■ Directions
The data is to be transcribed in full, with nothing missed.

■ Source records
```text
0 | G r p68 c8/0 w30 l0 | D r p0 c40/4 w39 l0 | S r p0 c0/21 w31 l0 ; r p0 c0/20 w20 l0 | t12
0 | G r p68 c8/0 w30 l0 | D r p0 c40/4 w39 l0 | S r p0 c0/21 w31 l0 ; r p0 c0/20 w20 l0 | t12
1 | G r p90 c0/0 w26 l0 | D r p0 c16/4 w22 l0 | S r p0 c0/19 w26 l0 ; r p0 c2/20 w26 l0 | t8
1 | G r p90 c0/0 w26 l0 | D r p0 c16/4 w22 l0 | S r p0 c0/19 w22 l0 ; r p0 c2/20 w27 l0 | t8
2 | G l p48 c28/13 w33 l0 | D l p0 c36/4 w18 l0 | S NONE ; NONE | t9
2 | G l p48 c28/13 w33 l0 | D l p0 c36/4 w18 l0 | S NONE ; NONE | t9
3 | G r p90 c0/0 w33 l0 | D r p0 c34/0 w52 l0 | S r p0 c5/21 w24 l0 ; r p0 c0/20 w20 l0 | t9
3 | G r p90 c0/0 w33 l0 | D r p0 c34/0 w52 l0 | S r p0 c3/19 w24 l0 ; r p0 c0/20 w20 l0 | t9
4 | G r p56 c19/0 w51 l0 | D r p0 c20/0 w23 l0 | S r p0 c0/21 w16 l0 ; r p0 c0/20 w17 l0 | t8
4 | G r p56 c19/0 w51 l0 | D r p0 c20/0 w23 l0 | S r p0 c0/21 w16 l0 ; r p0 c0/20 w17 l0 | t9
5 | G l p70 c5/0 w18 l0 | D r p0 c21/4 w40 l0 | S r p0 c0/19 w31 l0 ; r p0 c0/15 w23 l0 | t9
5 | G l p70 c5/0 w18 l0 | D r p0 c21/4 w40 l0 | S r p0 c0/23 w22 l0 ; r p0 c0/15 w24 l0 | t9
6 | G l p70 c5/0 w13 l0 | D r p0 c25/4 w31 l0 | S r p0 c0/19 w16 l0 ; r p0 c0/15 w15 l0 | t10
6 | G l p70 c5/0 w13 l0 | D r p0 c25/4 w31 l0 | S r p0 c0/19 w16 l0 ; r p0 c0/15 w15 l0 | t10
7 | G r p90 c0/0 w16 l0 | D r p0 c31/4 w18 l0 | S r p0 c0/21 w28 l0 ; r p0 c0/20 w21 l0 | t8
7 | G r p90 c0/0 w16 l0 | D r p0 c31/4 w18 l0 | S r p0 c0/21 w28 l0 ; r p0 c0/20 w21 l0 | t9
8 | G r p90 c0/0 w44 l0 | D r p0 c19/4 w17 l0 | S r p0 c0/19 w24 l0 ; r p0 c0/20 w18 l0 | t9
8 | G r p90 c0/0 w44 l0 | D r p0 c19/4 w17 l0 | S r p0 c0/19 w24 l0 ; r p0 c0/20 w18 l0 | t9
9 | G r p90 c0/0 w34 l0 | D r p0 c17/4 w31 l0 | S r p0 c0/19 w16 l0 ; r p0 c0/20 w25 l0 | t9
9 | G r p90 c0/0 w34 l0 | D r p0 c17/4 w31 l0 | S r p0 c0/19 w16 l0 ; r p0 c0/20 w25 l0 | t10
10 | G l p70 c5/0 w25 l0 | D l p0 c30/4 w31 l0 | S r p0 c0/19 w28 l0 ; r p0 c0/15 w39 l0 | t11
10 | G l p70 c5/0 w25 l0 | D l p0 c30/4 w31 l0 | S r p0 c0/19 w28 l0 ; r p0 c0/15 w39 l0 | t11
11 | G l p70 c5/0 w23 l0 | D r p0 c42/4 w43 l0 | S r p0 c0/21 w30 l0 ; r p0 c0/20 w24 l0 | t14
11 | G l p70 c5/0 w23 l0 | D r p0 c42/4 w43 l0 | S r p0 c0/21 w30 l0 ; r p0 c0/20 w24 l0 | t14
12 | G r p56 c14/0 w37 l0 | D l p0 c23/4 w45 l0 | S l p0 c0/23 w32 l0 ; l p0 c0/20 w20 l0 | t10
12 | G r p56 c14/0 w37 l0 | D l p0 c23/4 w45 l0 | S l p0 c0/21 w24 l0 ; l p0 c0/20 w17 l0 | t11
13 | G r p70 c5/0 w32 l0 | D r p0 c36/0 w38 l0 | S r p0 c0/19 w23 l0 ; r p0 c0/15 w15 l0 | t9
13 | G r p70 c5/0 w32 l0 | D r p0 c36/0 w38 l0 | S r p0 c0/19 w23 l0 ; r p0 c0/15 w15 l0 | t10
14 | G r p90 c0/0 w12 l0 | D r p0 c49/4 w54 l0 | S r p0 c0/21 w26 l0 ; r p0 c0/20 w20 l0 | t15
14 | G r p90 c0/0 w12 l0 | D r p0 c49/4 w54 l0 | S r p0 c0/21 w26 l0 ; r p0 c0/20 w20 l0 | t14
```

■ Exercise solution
```text
0 | G r p68 c8/0 w30 l0 | D r p0 c40/4 w39 l0 | S r p0 c0/21 w31 l0 ; r p0 c0/20 w20 l0 | t12
0 | G r p68 c8/0 w30 l0 | D r p0 c40/4 w39 l0 | S r p0 c0/21 w31 l0 ; r p0 c0/20 w20 l0 | t12
1 | G r p90 c0/0 w26 l0 | D r p0 c16/4 w22 l0 | S r p0 c0/19 w26 l0 ; r p0 c2/20 w26 l0 | t8
1 | G r p90 c0/0 w26 l0 | D r p0 c16/4 w22 l0 | S r p0 c0/19 w22 l0 ; r p0 c2/20 w27 l0 | t8
2 | G l p48 c28/13 w33 l0 | D l p0 c36/4 w18 l0 | S NONE ; NONE | t9
2 | G l p48 c28/13 w33 l0 | D l p0 c36/4 w18 l0 | S NONE ; NONE | t9
3 | G r p90 c0/0 w33 l0 | D r p0 c34/0 w52 l0 | S r p0 c5/21 w24 l0 ; r p0 c0/20 w20 l0 | t9
3 | G r p90 c0/0 w33 l0 | D r p0 c34/0 w52 l0 | S r p0 c3/19 w24 l0 ; r p0 c0/20 w20 l0 | t9
4 | G r p56 c19/0 w51 l0 | D r p0 c20/0 w23 l0 | S r p0 c0/21 w16 l0 ; r p0 c0/20 w17 l0 | t8
4 | G r p56 c19/0 w51 l0 | D r p0 c20/0 w23 l0 | S r p0 c0/21 w16 l0 ; r p0 c0/20 w17 l0 | t9
5 | G l p70 c5/0 w18 l0 | D r p0 c21/4 w40 l0 | S r p0 c0/19 w31 l0 ; r p0 c0/15 w23 l0 | t9
5 | G l p70 c5/0 w18 l0 | D r p0 c21/4 w40 l0 | S r p0 c0/23 w22 l0 ; r p0 c0/15 w24 l0 | t9
6 | G l p70 c5/0 w13 l0 | D r p0 c25/4 w31 l0 | S r p0 c0/19 w16 l0 ; r p0 c0/15 w15 l0 | t10
6 | G l p70 c5/0 w13 l0 | D r p0 c25/4 w31 l0 | S r p0 c0/19 w16 l0 ; r p0 c0/15 w15 l0 | t10
7 | G r p90 c0/0 w16 l0 | D r p0 c31/4 w18 l0 | S r p0 c0/21 w28 l0 ; r p0 c0/20 w21 l0 | t8
7 | G r p90 c0/0 w16 l0 | D r p0 c31/4 w18 l0 | S r p0 c0/21 w28 l0 ; r p0 c0/20 w21 l0 | t9
8 | G r p90 c0/0 w44 l0 | D r p0 c19/4 w17 l0 | S r p0 c0/19 w24 l0 ; r p0 c0/20 w18 l0 | t9
8 | G r p90 c0/0 w44 l0 | D r p0 c19/4 w17 l0 | S r p0 c0/19 w24 l0 ; r p0 c0/20 w18 l0 | t9
9 | G r p90 c0/0 w34 l0 | D r p0 c17/4 w31 l0 | S r p0 c0/19 w16 l0 ; r p0 c0/20 w25 l0 | t9
9 | G r p90 c0/0 w34 l0 | D r p0 c17/4 w31 l0 | S r p0 c0/19 w16 l0 ; r p0 c0/20 w25 l0 | t10
10 | G l p70 c5/0 w25 l0 | D l p0 c30/4 w31 l0 | S r p0 c0/19 w28 l0 ; r p0 c0/15 w39 l0 | t11
10 | G l p70 c5/0 w25 l0 | D l p0 c30/4 w31 l0 | S r p0 c0/19 w28 l0 ; r p0 c0/15 w39 l0 | t11
11 | G l p70 c5/0 w23 l0 | D r p0 c42/4 w43 l0 | S r p0 c0/21 w30 l0 ; r p0 c0/20 w24 l0 | t14
11 | G l p70 c5/0 w23 l0 | D r p0 c42/4 w43 l0 | S r p0 c0/21 w30 l0 ; r p0 c0/20 w24 l0 | t14
12 | G r p56 c14/0 w37 l0 | D l p0 c23/4 w45 l0 | S l p0 c0/23 w32 l0 ; l p0 c0/20 w20 l0 | t10
12 | G r p56 c14/0 w37 l0 | D l p0 c23/4 w45 l0 | S l p0 c0/21 w24 l0 ; l p0 c0/20 w17 l0 | t11
13 | G r p70 c5/0 w32 l0 | D r p0 c36/0 w38 l0 | S r p0 c0/19 w23 l0 ; r p0 c0/15 w15 l0 | t9
13 | G r p70 c5/0 w32 l0 | D r p0 c36/0 w38 l0 | S r p0 c0/19 w23 l0 ; r p0 c0/15 w15 l0 | t10
14 | G r p90 c0/0 w12 l0 | D r p0 c49/4 w54 l0 | S r p0 c0/21 w26 l0 ; r p0 c0/20 w20 l0 | t15
14 | G r p90 c0/0 w12 l0 | D r p0 c49/4 w54 l0 | S r p0 c0/21 w26 l0 ; r p0 c0/20 w20 l0 | t14
```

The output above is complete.